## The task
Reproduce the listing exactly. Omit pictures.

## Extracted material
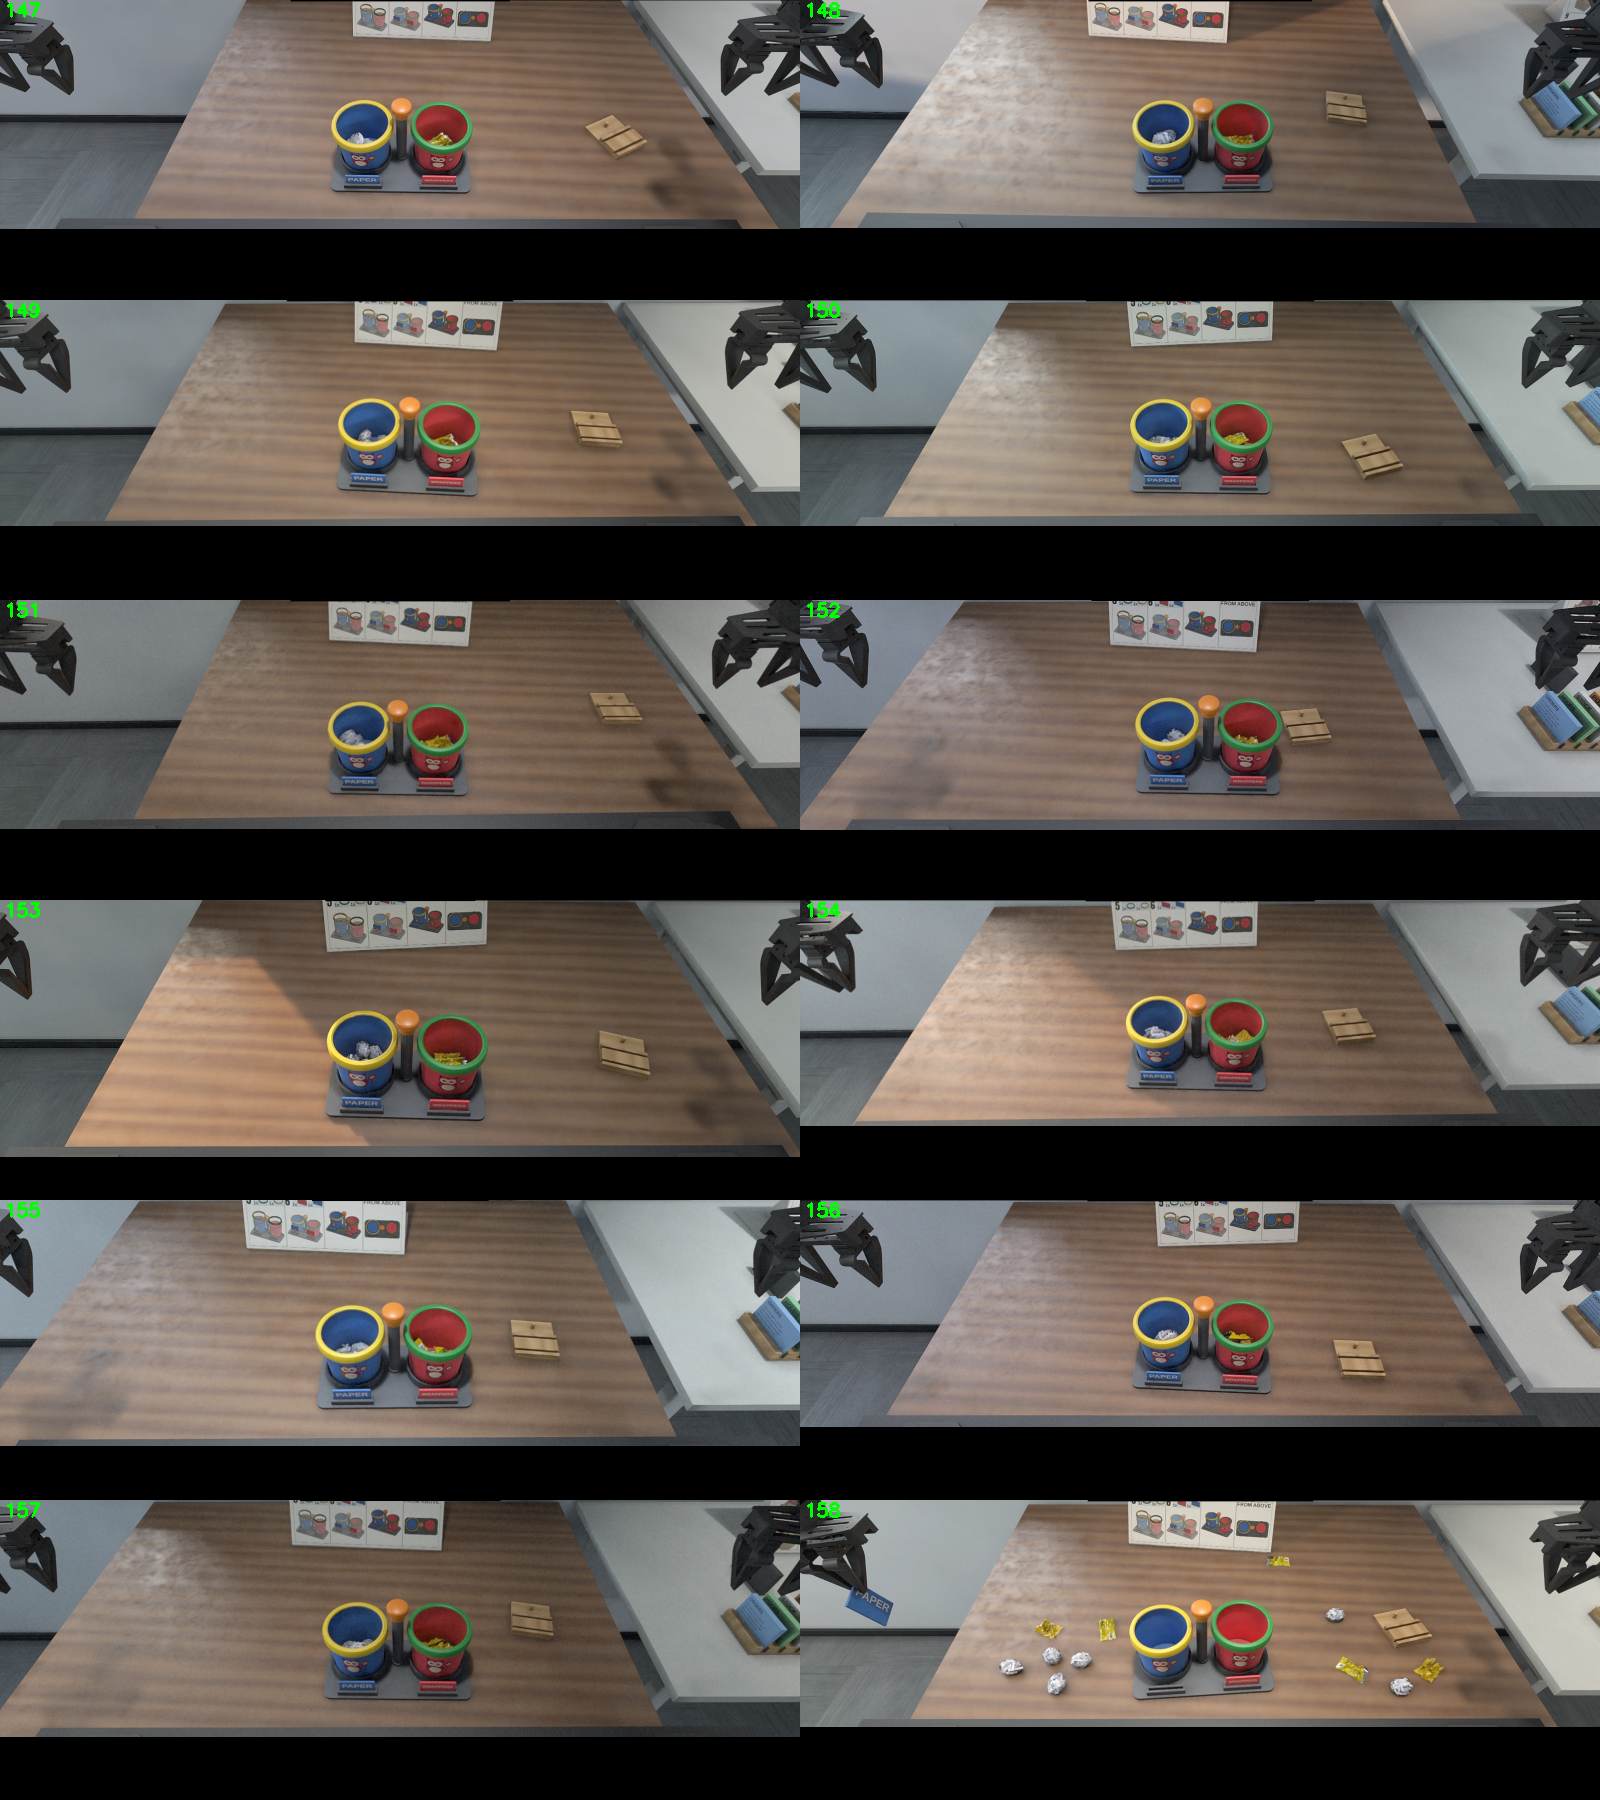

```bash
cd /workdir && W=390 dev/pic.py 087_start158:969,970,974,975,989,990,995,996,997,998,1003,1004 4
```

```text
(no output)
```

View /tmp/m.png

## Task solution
```bash
cd /workdir && W=390 dev/pic.py 087_start158:969,970,974,975,989,990,995,996,997,998,1003,1004 4
```

```text
(no output)
```

View /tmp/m.png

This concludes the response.